While functions for getting and setting via json might be useful, I think they are peripheral to the core datatype problem here.
The interface to dynamic columns in Maria is SQL. The internal datatypes are SQLish. We can be completely sure of what was set, in SQL terms, by a COLUMN_CREATE(). But if we use a JSON getter then we might get something different because JSON datatypes don't match SQL datatypes. Sometimes it's no problem but not in general -- depends on the datatypes involved and the application's tolerance of differences.
What's missing is a getter that tells us the value and datatype of a dynamic column, a getter that tells us what was set.
What if we had a getter that returns a string like:
COLUMN_GET_SQL(`product`, 'price')
>> "CAST(123.456 AS DECIMAL(11,3))"
And Maria promises us that we could use that expression to write the value back and the result will be the exact same thing. A sort of idempotency promise (kinda).
This doesn't make the interface any less clunky (on the contrary) but I have resigned myself to a clunky interface. The only alternative is to forget all this and start something different.

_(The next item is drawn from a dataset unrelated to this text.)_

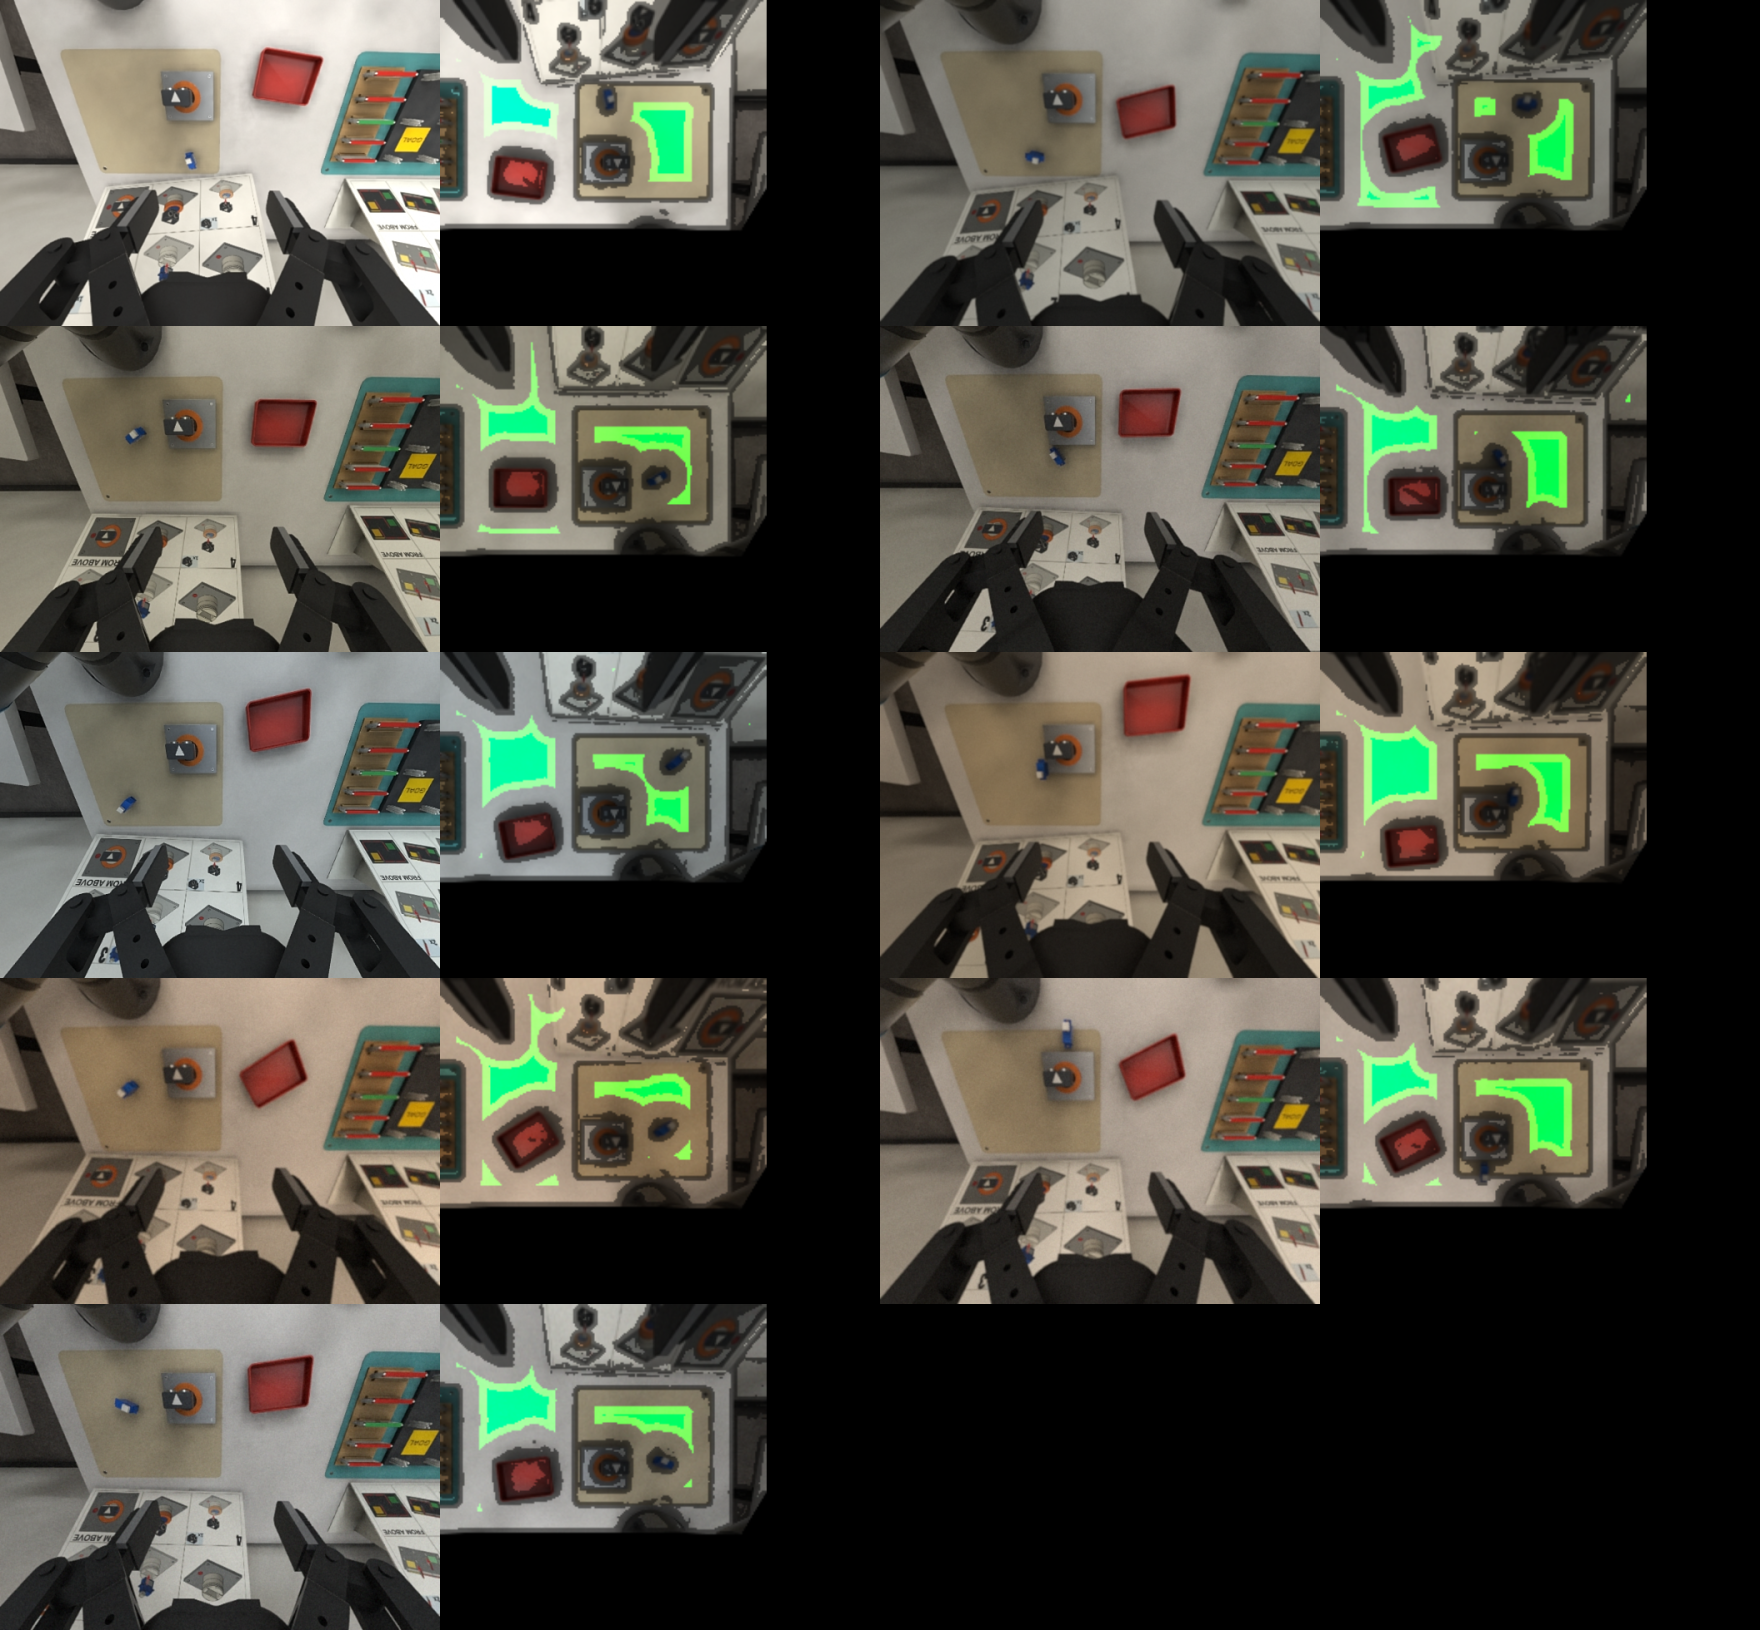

SQL is an insanely clunky old language and that's why we use some kind of abstraction software to make it nicer. If we're going to use SQL we may as well try to use what's there.
Something like this COLUMN_GET_SQL() would at least allow the application the possibility to get back what it put in.
Tom
@Roberto. A comment to "
i think it's a nice human readable format for arrays/objects, nothing less nothing more".
But why will you then need to *store* as JSON? Could not something like "SELECT .. INTO JSON ..." do the trick?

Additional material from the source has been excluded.